Last weekend, our little family traveled to New York to honor my dad. He has had a pretty impressive career as a soccer coach (you can read about it and here), and was inducted into Houghton College’s Hall of Honor. It was definitely a proud moment for our family.

Anyone who knows my dad understands he’s one of a kind. Not only is he successful on the soccer field, but he is one of those men that is living evidence of the love of Christ.  And, even if he wasn’t my dad, I would still say that he is one of the best human beings I know.

I won’t lie, I used to get jealous of the time that my dad spent with his soccer girls, and sometimes I still do. I think they are able to see a side of him that my family doesn’t always get to. Not only that, but it was hard to grow up with a dad who coached. Basically, we didn’t see him much from the end of July through December.

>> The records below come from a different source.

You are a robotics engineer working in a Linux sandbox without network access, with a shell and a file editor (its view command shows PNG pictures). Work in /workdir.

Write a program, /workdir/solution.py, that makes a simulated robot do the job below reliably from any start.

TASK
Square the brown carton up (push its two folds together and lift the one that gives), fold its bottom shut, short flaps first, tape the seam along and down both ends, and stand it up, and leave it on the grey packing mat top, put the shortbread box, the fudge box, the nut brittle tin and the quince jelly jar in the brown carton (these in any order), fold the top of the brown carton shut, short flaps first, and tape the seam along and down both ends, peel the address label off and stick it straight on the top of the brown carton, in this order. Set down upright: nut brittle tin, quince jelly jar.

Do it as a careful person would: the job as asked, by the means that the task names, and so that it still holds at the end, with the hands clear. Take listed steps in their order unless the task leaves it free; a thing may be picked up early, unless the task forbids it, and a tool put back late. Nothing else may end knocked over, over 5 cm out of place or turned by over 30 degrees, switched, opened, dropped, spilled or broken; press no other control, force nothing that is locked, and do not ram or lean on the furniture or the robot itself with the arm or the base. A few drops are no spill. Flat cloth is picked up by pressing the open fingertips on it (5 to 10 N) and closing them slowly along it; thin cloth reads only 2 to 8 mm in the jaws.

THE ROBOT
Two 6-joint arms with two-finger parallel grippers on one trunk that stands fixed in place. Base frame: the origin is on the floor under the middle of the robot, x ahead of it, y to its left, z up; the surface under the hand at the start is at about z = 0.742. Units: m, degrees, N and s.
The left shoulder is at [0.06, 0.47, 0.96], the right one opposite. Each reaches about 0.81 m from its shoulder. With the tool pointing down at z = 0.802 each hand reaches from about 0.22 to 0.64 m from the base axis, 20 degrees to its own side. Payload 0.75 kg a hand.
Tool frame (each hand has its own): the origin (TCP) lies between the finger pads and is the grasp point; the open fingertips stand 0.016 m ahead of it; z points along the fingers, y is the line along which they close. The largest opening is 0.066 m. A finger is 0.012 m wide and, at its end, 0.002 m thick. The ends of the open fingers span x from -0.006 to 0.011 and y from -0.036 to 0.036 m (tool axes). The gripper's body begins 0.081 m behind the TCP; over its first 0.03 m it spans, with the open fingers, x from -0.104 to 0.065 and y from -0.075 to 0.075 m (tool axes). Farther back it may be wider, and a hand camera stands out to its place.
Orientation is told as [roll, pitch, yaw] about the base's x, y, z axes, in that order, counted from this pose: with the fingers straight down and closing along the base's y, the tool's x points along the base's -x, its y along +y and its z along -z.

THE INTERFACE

I do think this says something about my mom though.  She does a lot to support my dad’s career, one of the biggest things being taking care of my sister and I solo for a large chunk of the year. And somehow, she made it to every sporting event for both my sister and I, and also to every game for my dad, as long as it was at home, and she tried her best to get to every away game that she could. Pretty impressive if you ask me. The way those two have worked together over the years to support one another, raise my sister and I, and show love to so many players that have come through our home, is truly inspiring.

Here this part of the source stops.